Твердоступиха не слышит и не услышит, наверное, сколько бы ей ни кричали. Тогда Ганка перебирается через канаву и по меже идет к ней.
— Сонька! — кричит ей в самое ухо.
У Соньки растерянное, орошенное каплями пота лицо.
— Что такое?
— Здравствуй! — Ганка ей.
— Здравствуй, здравствуй… — и Сонька почему-то морщится.
От ее кислого лица и Ганке становится кисло, тогда она резко:
— Идем, что ли?
— Куда это?
— А к тебе Тюпа не заходил?
— Тюпа? — пытается вспомнить Сонька. Вспомнила — и: — А тебе что до этого?
— Да не видать никого.
— А тебе не все равно? — Сонька зло засмеялась, — Сама иди, если никто не идет.
Да чтоб Ганке так вот смеялись в лицо? И кто — Сонька? Дождешься ты, что тебе родные дети в лицо смеяться будут!
— И пойду! Одна пойду! Свое прополю и твое тоже прополю, может, в тебе совесть проснется!
Сонька словно бы задумалась.
— Почему же это ты мое будешь полоть?
Ганка уже не хочет слушать — обидно ей и горько. За Соньку обидно, что она такая. И уже не вспоминает, что и сама без особой охоты собиралась, о своих заботах думая.
Ганка уже до канавы дошла, когда позади:
— Ты погоди, вместе пойдем.
Твердоступиха собирается недолго — скоро выходит со двора. На лице ее еще не успели просохнуть крупные капли пота, и сразу начинает бубнить. Она всегда так бубнит — радуется ли, ссорится или что-нибудь веселое рассказывает:
— Почему же мы только вдвоем пойдем? Они все по хатам будут отсиживаться, а мы за них на солнце жариться? Э-э, нет! Я их сейчас всех выкурю, если всем — так всем, если никому — так никому.

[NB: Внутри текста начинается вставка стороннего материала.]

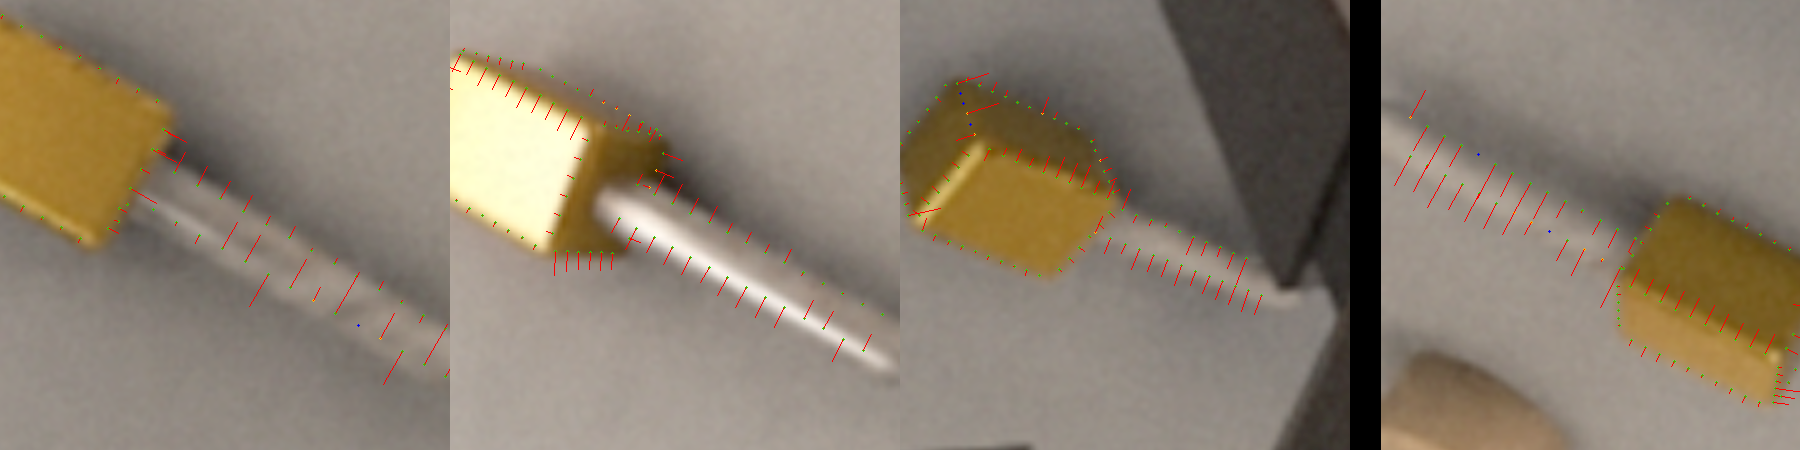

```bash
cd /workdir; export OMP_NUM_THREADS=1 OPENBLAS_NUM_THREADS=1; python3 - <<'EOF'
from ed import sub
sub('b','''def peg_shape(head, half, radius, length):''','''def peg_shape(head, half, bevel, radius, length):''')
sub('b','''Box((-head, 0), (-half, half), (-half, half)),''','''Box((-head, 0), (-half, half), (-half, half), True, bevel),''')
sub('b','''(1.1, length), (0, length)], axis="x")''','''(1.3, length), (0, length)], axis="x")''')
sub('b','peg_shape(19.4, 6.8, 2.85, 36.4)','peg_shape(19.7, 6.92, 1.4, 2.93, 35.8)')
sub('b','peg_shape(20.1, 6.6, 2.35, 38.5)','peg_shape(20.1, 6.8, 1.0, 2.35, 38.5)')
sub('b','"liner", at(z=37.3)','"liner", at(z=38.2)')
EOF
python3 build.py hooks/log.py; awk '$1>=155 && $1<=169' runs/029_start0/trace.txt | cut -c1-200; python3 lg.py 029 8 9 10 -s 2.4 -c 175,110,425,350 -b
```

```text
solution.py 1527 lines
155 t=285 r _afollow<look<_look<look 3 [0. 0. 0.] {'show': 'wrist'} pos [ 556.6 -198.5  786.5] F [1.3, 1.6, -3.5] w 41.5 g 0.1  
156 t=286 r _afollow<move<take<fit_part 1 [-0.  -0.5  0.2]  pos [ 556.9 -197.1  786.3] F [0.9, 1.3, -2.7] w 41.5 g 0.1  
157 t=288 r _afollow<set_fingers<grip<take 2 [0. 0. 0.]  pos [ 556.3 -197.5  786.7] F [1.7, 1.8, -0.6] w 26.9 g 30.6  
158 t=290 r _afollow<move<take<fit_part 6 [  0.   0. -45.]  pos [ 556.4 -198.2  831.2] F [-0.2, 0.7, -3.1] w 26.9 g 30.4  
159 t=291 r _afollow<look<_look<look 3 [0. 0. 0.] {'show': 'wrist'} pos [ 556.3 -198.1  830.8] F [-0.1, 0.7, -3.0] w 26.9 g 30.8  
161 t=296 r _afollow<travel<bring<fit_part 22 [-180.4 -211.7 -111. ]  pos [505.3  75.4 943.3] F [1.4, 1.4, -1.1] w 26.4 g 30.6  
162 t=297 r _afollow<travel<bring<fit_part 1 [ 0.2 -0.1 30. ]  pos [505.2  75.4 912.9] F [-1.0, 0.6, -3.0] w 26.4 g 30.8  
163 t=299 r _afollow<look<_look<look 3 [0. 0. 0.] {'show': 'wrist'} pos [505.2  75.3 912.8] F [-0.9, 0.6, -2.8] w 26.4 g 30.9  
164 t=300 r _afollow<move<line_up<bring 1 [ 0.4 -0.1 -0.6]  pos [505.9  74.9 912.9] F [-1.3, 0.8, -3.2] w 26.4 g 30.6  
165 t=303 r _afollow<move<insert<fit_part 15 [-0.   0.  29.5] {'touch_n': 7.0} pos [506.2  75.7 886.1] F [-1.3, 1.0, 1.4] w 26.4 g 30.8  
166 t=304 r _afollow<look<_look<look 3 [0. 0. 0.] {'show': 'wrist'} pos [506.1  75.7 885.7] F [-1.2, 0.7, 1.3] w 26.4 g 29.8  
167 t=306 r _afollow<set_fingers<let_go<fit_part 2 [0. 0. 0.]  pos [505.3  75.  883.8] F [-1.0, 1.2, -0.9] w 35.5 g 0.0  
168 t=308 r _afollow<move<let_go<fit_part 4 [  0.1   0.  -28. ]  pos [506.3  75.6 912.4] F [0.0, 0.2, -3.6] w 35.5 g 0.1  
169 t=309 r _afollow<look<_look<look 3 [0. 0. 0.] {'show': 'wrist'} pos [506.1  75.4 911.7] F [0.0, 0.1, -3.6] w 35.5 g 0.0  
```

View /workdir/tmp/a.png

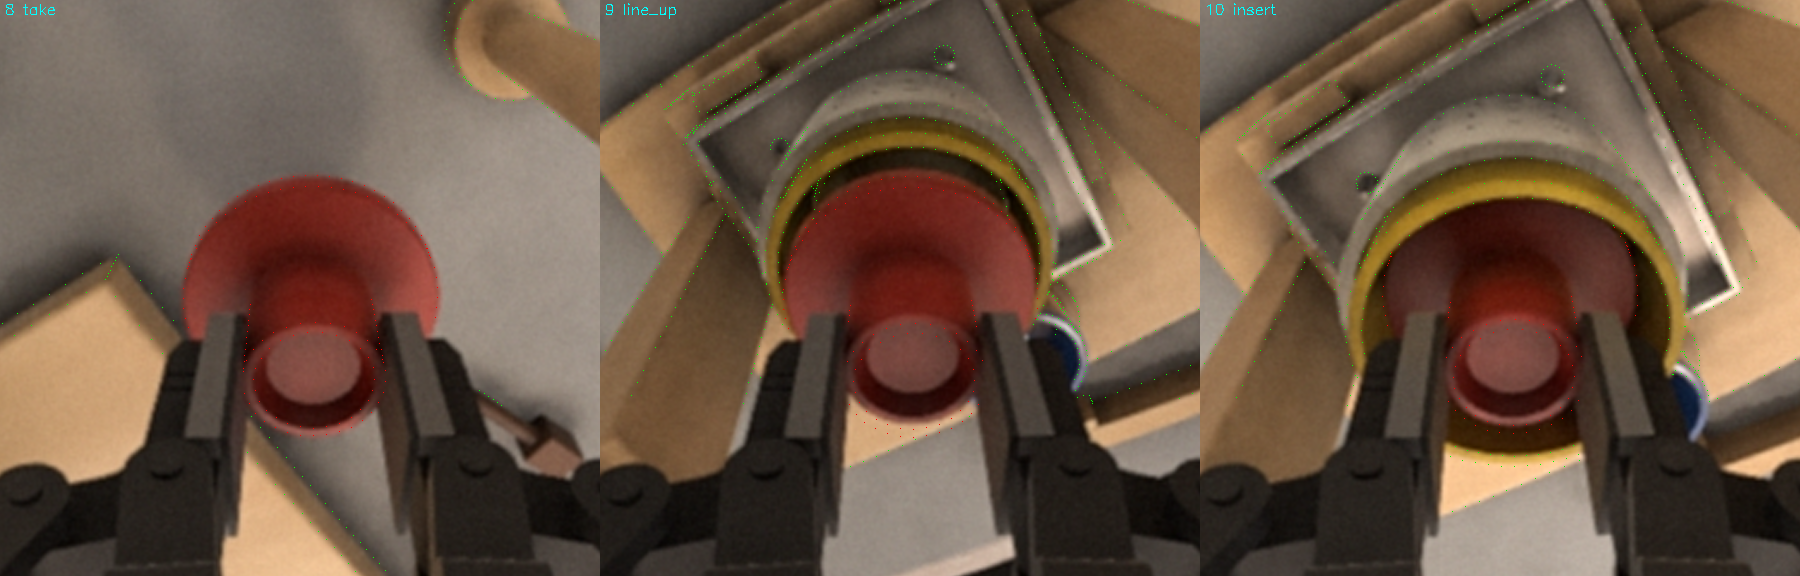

…В колхозе в ту пору постоянно рук на все не хватало. Всегда оставалось море непеределанной работы. Вот хотя бы как с теми подсолнухами. Осенью вывели детей из школы, они шляпки срезали, а будылья стоять остались в поле. Били их дожди, ломали ветры — осталось от клина подсолнечника разбитое, покалеченное войско. Там бы детям в войну играть, но от села далековато. Только сыпануло первым снегом, так люди и зачастили сюда — ломали будылья или под самый корень рубили. Кому загату[6] выложить нужно, кому на топливо.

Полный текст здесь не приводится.